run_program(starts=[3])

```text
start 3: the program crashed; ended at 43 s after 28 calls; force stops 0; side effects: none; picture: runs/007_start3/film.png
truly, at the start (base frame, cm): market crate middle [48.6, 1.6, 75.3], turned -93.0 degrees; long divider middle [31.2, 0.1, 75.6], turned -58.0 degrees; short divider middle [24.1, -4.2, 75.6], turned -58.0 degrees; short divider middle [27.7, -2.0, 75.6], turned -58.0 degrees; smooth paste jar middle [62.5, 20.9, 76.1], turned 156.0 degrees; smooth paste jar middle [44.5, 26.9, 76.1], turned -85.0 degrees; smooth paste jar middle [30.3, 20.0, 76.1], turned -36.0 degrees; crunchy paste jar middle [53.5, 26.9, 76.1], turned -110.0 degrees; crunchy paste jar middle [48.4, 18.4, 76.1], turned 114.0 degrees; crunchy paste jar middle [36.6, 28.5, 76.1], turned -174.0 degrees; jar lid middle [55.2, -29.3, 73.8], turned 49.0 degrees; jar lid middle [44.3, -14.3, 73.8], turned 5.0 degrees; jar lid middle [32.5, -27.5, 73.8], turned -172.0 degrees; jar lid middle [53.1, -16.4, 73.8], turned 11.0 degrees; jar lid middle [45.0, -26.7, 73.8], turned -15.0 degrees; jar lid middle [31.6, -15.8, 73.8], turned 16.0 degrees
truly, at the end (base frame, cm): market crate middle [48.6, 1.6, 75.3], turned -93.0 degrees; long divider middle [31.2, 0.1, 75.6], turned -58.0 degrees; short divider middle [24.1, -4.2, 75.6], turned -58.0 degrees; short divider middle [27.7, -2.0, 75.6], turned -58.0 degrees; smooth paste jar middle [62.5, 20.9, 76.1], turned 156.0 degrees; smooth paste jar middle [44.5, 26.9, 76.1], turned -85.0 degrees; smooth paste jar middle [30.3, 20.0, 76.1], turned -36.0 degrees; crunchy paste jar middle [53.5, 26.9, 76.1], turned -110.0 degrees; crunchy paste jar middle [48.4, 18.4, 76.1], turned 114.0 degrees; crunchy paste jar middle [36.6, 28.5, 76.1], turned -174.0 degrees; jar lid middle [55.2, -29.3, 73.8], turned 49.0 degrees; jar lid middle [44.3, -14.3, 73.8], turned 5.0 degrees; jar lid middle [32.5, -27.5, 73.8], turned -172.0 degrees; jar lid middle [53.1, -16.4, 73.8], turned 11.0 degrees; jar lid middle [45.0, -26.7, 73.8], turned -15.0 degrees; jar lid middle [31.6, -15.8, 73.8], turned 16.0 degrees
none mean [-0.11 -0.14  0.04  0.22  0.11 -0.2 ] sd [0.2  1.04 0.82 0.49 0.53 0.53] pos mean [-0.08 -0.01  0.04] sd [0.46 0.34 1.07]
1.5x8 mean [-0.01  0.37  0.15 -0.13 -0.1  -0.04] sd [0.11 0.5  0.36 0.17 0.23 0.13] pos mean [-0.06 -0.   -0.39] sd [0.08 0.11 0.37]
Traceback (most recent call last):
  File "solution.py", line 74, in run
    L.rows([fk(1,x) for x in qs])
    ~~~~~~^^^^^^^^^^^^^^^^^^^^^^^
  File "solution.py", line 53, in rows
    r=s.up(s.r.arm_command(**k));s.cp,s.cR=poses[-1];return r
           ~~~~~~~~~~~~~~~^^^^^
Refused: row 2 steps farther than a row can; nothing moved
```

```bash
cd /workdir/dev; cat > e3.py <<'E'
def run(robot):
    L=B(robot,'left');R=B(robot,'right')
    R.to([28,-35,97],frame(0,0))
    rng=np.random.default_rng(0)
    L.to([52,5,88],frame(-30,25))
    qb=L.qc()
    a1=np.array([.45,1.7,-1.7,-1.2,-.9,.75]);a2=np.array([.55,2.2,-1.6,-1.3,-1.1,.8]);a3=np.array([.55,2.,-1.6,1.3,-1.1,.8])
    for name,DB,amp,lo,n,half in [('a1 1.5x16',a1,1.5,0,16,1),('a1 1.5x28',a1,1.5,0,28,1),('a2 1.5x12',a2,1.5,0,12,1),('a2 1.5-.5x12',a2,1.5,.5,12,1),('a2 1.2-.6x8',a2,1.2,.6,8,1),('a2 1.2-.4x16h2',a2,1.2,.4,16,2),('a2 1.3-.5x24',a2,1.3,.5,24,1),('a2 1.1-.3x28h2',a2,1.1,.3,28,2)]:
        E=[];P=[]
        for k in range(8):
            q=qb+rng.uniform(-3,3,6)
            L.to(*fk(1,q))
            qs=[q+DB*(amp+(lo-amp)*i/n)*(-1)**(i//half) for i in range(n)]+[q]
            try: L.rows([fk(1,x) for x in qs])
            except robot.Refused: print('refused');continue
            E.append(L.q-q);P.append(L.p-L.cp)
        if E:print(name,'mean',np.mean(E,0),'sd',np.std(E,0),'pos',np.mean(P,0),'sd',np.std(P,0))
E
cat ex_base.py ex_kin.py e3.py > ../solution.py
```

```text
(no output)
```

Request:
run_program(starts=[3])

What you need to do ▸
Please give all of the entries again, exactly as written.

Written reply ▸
run_program(starts=[3])

```text
start 3: the program crashed; ended at 43 s after 28 calls; force stops 0; side effects: none; picture: runs/007_start3/film.png
truly, at the start (base frame, cm): market crate middle [48.6, 1.6, 75.3], turned -93.0 degrees; long divider middle [31.2, 0.1, 75.6], turned -58.0 degrees; short divider middle [24.1, -4.2, 75.6], turned -58.0 degrees; short divider middle [27.7, -2.0, 75.6], turned -58.0 degrees; smooth paste jar middle [62.5, 20.9, 76.1], turned 156.0 degrees; smooth paste jar middle [44.5, 26.9, 76.1], turned -85.0 degrees; smooth paste jar middle [30.3, 20.0, 76.1], turned -36.0 degrees; crunchy paste jar middle [53.5, 26.9, 76.1], turned -110.0 degrees; crunchy paste jar middle [48.4, 18.4, 76.1], turned 114.0 degrees; crunchy paste jar middle [36.6, 28.5, 76.1], turned -174.0 degrees; jar lid middle [55.2, -29.3, 73.8], turned 49.0 degrees; jar lid middle [44.3, -14.3, 73.8], turned 5.0 degrees; jar lid middle [32.5, -27.5, 73.8], turned -172.0 degrees; jar lid middle [53.1, -16.4, 73.8], turned 11.0 degrees; jar lid middle [45.0, -26.7, 73.8], turned -15.0 degrees; jar lid middle [31.6, -15.8, 73.8], turned 16.0 degrees
truly, at the end (base frame, cm): market crate middle [48.6, 1.6, 75.3], turned -93.0 degrees; long divider middle [31.2, 0.1, 75.6], turned -58.0 degrees; short divider middle [24.1, -4.2, 75.6], turned -58.0 degrees; short divider middle [27.7, -2.0, 75.6], turned -58.0 degrees; smooth paste jar middle [62.5, 20.9, 76.1], turned 156.0 degrees; smooth paste jar middle [44.5, 26.9, 76.1], turned -85.0 degrees; smooth paste jar middle [30.3, 20.0, 76.1], turned -36.0 degrees; crunchy paste jar middle [53.5, 26.9, 76.1], turned -110.0 degrees; crunchy paste jar middle [48.4, 18.4, 76.1], turned 114.0 degrees; crunchy paste jar middle [36.6, 28.5, 76.1], turned -174.0 degrees; jar lid middle [55.2, -29.3, 73.8], turned 49.0 degrees; jar lid middle [44.3, -14.3, 73.8], turned 5.0 degrees; jar lid middle [32.5, -27.5, 73.8], turned -172.0 degrees; jar lid middle [53.1, -16.4, 73.8], turned 11.0 degrees; jar lid middle [45.0, -26.7, 73.8], turned -15.0 degrees; jar lid middle [31.6, -15.8, 73.8], turned 16.0 degrees
none mean [-0.11 -0.14  0.04  0.22  0.11 -0.2 ] sd [0.2  1.04 0.82 0.49 0.53 0.53] pos mean [-0.08 -0.01  0.04] sd [0.46 0.34 1.07]
1.5x8 mean [-0.01  0.37  0.15 -0.13 -0.1  -0.04] sd [0.11 0.5  0.36 0.17 0.23 0.13] pos mean [-0.06 -0.   -0.39] sd [0.08 0.11 0.37]
Traceback (most recent call last):
  File "solution.py", line 74, in run
    L.rows([fk(1,x) for x in qs])
    ~~~~~~^^^^^^^^^^^^^^^^^^^^^^^
  File "solution.py", line 53, in rows
    r=s.up(s.r.arm_command(**k));s.cp,s.cR=poses[-1];return r
           ~~~~~~~~~~~~~~~^^^^^
Refused: row 2 steps farther than a row can; nothing moved
```

```bash
cd /workdir/dev; cat > e3.py <<'E'
def run(robot):
    L=B(robot,'left');R=B(robot,'right')
    R.to([28,-35,97],frame(0,0))
    rng=np.random.default_rng(0)
    L.to([52,5,88],frame(-30,25))
    qb=L.qc()
    a1=np.array([.45,1.7,-1.7,-1.2,-.9,.75]);a2=np.array([.55,2.2,-1.6,-1.3,-1.1,.8]);a3=np.array([.55,2.,-1.6,1.3,-1.1,.8])
    for name,DB,amp,lo,n,half in [('a1 1.5x16',a1,1.5,0,16,1),('a1 1.5x28',a1,1.5,0,28,1),('a2 1.5x12',a2,1.5,0,12,1),('a2 1.5-.5x12',a2,1.5,.5,12,1),('a2 1.2-.6x8',a2,1.2,.6,8,1),('a2 1.2-.4x16h2',a2,1.2,.4,16,2),('a2 1.3-.5x24',a2,1.3,.5,24,1),('a2 1.1-.3x28h2',a2,1.1,.3,28,2)]:
        E=[];P=[]
        for k in range(8):
            q=qb+rng.uniform(-3,3,6)
            L.to(*fk(1,q))
            qs=[q+DB*(amp+(lo-amp)*i/n)*(-1)**(i//half) for i in range(n)]+[q]
            try: L.rows([fk(1,x) for x in qs])
            except robot.Refused: print('refused');continue
            E.append(L.q-q);P.append(L.p-L.cp)
        if E:print(name,'mean',np.mean(E,0),'sd',np.std(E,0),'pos',np.mean(P,0),'sd',np.std(P,0))
E
cat ex_base.py ex_kin.py e3.py > ../solution.py
```

```text
(no output)
```

Request:
run_program(starts=[3])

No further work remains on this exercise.